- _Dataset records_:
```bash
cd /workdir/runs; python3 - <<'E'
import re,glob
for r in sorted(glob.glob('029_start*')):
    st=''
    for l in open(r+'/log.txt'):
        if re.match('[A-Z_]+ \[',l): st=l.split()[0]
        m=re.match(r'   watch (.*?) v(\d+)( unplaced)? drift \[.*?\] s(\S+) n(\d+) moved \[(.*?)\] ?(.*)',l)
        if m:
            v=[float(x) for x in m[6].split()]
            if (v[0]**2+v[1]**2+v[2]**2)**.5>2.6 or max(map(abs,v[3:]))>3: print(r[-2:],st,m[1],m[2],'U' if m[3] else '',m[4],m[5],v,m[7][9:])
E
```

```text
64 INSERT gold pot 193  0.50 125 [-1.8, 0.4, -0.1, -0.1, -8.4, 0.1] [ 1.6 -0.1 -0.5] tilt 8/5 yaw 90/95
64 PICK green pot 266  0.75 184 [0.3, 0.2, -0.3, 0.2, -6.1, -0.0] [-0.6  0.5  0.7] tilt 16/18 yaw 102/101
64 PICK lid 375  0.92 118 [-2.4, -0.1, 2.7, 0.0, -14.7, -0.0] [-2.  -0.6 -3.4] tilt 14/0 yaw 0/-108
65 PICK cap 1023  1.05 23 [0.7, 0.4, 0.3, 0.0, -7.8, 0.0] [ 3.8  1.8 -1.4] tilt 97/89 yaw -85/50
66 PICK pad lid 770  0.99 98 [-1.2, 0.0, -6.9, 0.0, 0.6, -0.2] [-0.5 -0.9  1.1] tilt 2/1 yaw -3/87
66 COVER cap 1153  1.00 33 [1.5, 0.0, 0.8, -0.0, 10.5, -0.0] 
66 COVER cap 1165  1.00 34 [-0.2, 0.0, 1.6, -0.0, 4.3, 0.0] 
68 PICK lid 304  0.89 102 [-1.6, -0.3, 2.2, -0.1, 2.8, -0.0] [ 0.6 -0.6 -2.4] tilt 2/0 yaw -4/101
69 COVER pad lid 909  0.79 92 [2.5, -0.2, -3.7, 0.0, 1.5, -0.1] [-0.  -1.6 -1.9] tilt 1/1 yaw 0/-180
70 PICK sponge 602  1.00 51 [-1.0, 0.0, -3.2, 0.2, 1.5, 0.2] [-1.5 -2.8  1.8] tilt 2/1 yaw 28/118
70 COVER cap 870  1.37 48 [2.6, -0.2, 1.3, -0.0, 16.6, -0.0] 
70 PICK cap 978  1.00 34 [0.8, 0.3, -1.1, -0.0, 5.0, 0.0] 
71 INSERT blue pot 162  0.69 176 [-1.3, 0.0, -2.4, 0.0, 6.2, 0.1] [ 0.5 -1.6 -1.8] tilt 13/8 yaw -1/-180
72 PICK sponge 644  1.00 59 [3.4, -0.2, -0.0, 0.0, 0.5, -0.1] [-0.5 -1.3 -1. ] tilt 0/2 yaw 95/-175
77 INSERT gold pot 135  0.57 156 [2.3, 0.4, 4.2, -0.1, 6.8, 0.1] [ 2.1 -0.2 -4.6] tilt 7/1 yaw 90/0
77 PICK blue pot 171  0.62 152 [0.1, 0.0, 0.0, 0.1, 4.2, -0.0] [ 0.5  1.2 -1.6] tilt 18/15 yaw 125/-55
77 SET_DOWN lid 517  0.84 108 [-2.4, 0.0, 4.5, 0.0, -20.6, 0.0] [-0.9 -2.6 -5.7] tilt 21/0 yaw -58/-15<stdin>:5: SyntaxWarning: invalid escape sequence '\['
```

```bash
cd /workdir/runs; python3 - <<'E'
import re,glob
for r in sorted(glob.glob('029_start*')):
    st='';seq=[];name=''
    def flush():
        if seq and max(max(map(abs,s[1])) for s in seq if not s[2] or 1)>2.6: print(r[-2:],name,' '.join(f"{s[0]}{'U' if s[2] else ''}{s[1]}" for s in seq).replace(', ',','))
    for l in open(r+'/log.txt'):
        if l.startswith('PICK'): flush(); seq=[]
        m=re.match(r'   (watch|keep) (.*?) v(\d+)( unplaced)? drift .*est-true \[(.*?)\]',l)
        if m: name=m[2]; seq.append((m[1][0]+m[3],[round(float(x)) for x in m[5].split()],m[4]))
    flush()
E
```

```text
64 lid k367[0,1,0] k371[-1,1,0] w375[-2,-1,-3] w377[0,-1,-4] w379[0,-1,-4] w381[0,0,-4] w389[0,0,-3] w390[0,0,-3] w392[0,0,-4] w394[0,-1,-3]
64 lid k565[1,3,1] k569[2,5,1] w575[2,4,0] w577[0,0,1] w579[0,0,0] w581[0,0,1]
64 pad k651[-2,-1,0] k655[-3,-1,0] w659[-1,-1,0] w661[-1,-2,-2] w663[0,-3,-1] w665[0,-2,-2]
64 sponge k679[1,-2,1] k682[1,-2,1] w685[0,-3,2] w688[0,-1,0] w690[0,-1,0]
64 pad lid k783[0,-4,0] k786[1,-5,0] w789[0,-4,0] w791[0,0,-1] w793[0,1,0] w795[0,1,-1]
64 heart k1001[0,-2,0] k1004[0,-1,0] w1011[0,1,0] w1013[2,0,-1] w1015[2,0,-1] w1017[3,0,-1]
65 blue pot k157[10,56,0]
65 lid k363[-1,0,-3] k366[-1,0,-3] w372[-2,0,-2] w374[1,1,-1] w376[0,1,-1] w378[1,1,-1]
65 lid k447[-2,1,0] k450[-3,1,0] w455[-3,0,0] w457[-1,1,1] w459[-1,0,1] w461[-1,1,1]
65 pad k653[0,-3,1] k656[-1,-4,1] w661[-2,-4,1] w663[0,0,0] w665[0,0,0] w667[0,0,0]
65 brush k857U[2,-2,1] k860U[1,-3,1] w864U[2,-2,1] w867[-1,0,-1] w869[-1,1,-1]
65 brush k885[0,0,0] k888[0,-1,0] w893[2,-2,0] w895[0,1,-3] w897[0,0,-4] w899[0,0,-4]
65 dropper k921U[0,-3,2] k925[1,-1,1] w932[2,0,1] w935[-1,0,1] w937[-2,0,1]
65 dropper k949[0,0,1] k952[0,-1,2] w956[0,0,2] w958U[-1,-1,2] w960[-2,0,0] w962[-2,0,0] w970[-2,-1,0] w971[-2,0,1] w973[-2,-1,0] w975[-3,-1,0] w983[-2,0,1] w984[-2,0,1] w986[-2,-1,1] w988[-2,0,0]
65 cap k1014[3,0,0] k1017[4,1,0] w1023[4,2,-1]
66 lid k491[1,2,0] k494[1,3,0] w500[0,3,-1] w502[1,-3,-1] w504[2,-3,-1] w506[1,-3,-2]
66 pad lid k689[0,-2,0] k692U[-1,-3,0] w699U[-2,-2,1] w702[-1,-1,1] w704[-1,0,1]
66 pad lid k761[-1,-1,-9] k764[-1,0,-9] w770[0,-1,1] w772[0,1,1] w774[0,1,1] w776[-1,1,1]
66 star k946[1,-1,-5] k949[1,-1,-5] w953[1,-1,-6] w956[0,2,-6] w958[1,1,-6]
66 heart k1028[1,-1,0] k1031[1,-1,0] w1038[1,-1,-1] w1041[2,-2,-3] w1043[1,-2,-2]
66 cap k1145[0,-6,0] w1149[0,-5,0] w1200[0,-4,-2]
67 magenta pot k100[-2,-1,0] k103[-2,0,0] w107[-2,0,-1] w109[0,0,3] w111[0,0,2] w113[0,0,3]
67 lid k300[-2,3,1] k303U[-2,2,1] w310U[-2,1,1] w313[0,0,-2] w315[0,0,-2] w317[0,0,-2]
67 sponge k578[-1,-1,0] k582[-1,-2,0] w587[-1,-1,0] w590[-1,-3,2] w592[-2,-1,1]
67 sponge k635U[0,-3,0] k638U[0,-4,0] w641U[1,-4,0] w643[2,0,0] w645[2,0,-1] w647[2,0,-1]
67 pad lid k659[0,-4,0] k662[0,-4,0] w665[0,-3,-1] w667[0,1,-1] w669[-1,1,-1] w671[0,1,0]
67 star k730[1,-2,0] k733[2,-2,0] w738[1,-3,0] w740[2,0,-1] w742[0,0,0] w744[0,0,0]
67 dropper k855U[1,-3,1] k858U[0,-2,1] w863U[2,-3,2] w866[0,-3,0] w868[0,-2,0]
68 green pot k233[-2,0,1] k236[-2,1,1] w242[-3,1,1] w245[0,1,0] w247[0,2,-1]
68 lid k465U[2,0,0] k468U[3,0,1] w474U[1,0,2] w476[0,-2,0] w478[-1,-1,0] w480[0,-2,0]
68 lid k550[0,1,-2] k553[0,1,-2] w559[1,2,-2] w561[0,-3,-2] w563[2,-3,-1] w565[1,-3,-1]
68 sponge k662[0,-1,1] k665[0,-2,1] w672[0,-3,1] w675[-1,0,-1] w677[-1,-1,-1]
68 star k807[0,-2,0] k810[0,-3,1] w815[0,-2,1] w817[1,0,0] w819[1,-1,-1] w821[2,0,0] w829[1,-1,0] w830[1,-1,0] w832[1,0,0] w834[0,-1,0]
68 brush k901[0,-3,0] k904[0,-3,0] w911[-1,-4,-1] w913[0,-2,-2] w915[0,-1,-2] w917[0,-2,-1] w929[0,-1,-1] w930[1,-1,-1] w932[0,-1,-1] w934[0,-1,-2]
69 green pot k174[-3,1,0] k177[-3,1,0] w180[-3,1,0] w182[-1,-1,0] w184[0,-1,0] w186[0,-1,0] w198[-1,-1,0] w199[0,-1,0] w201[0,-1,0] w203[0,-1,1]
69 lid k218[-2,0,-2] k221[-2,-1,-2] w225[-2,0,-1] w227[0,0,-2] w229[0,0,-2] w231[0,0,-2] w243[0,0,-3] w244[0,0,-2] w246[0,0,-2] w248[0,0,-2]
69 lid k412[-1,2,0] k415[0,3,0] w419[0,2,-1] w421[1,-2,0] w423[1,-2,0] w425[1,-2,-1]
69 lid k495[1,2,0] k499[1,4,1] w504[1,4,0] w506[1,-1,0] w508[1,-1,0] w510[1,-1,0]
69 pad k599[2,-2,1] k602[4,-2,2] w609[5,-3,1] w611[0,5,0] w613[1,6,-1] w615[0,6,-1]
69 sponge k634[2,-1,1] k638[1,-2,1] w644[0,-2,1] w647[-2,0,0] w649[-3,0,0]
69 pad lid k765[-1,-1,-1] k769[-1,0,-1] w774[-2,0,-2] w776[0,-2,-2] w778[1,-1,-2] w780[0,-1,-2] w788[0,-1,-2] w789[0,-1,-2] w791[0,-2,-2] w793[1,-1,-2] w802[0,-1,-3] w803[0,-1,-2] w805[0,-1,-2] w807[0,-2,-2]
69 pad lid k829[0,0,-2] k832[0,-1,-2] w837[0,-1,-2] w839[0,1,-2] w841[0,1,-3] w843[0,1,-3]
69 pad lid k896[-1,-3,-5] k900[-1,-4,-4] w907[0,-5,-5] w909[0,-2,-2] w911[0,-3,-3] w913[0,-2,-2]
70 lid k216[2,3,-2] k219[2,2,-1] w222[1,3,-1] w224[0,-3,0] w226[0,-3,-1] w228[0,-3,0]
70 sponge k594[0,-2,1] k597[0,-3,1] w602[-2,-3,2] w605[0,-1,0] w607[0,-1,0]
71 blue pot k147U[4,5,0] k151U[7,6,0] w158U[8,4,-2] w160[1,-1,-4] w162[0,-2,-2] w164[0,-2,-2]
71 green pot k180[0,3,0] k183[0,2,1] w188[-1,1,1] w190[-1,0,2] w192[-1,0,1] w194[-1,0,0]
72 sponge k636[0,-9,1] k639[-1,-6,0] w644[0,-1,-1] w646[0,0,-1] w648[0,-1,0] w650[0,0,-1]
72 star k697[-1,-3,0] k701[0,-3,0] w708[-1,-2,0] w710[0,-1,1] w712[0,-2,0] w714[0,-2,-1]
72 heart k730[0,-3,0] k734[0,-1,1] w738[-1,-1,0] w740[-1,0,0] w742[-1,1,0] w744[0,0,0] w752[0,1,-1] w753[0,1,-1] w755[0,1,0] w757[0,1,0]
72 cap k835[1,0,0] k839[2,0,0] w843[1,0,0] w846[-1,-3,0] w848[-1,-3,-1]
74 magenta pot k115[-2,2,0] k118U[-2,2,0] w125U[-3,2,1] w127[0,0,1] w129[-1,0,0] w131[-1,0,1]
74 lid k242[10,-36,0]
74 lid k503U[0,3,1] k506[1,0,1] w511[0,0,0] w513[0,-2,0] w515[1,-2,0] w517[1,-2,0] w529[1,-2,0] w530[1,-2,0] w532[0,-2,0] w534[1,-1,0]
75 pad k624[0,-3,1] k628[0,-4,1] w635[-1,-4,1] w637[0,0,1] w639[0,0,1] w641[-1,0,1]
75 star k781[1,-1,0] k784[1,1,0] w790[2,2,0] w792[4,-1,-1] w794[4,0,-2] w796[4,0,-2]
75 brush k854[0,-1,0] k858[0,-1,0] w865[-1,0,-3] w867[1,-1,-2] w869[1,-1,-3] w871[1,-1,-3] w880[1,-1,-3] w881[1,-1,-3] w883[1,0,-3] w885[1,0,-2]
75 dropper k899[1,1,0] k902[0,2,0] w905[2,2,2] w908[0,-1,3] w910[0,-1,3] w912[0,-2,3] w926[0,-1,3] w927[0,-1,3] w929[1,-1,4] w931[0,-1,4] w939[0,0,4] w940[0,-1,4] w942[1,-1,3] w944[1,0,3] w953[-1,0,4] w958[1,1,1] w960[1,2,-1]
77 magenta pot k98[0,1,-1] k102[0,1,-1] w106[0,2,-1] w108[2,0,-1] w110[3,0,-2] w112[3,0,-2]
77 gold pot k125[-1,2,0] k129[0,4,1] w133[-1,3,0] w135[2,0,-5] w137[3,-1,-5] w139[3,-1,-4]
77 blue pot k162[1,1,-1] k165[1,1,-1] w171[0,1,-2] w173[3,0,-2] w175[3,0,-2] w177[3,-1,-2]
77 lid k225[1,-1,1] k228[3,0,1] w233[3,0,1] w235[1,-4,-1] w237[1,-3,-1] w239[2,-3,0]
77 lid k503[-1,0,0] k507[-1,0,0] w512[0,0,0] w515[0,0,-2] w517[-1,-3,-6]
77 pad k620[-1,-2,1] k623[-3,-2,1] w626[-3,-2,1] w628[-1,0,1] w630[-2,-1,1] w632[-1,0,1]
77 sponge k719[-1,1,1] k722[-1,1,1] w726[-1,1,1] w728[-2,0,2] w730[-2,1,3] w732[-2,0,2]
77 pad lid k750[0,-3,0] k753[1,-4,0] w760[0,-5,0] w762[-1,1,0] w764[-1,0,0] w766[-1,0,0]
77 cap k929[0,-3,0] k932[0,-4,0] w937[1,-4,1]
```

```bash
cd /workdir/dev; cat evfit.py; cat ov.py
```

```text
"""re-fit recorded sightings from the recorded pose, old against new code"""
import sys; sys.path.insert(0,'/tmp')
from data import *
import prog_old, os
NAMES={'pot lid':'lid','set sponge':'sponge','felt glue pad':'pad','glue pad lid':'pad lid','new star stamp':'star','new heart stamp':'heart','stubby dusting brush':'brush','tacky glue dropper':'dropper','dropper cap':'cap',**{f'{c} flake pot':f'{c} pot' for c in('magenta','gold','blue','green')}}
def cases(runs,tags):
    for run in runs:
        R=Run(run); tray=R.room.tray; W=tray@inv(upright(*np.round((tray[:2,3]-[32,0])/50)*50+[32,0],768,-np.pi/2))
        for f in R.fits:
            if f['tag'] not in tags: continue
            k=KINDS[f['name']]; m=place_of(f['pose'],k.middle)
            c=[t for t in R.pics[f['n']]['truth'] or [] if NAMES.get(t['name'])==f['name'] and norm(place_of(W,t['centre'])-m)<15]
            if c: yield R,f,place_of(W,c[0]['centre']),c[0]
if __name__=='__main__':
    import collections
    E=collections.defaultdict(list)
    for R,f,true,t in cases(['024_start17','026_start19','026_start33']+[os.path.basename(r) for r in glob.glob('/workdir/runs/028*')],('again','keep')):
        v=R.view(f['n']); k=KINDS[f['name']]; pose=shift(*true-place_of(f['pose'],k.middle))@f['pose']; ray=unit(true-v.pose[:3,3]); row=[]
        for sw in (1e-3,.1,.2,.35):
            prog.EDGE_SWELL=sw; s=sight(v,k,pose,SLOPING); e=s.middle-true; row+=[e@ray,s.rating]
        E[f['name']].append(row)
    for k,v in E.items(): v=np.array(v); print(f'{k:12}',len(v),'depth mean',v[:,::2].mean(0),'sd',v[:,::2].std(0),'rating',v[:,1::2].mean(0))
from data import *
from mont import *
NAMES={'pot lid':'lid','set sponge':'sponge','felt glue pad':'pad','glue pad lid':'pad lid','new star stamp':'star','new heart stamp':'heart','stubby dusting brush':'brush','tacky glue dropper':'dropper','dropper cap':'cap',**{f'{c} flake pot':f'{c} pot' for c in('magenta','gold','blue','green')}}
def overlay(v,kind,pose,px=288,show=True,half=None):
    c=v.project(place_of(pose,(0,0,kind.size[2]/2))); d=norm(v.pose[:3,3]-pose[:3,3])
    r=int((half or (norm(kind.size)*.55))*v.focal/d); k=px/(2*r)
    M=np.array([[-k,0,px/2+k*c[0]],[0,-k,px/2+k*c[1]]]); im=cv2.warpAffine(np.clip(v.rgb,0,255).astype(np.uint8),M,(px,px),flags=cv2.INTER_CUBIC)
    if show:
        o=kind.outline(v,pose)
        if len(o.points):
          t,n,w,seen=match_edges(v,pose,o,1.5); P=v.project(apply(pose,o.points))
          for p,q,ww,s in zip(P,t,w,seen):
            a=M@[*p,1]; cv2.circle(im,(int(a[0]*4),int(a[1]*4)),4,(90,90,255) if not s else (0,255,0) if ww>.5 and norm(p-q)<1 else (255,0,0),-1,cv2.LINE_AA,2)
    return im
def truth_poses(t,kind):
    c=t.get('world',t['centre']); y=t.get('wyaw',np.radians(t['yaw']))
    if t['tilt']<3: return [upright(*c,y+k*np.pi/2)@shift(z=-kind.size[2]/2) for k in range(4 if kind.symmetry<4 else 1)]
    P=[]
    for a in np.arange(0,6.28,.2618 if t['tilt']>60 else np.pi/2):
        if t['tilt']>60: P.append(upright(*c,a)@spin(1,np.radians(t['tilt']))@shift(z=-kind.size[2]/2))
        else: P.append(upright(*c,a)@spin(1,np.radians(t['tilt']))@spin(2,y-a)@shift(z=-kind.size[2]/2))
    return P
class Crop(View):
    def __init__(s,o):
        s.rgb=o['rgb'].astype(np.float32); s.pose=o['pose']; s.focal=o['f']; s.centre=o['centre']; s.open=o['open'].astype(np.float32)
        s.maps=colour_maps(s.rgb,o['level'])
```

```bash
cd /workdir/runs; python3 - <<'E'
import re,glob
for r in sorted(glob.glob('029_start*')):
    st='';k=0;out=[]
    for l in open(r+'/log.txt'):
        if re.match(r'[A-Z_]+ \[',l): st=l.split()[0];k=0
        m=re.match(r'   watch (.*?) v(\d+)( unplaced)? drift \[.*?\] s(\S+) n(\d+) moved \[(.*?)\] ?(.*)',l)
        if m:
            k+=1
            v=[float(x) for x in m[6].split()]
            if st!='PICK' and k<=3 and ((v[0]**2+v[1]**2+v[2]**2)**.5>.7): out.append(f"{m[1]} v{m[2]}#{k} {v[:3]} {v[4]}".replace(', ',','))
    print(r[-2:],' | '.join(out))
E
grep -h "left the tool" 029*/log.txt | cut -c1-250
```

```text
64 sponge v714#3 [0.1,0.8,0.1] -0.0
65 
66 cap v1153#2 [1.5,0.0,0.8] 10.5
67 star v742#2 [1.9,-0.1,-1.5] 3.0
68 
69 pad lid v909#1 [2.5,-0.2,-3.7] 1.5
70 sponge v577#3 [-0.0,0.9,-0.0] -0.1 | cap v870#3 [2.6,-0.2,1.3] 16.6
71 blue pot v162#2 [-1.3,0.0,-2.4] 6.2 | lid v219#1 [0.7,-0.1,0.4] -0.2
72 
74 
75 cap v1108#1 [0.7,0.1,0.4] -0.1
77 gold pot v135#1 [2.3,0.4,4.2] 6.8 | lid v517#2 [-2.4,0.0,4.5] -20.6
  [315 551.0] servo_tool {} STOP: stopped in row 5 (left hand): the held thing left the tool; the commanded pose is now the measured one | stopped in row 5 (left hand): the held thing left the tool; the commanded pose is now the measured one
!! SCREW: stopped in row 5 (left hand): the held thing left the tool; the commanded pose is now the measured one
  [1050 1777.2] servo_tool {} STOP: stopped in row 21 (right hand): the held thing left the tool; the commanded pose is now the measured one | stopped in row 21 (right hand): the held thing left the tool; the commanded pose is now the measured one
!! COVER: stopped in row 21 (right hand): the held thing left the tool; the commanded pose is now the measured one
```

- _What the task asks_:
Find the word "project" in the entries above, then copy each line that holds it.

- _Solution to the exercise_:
    c=v.project(place_of(pose,(0,0,kind.size[2]/2))); d=norm(v.pose[:3,3]-pose[:3,3])
          t,n,w,seen=match_edges(v,pose,o,1.5); P=v.project(apply(pose,o.points))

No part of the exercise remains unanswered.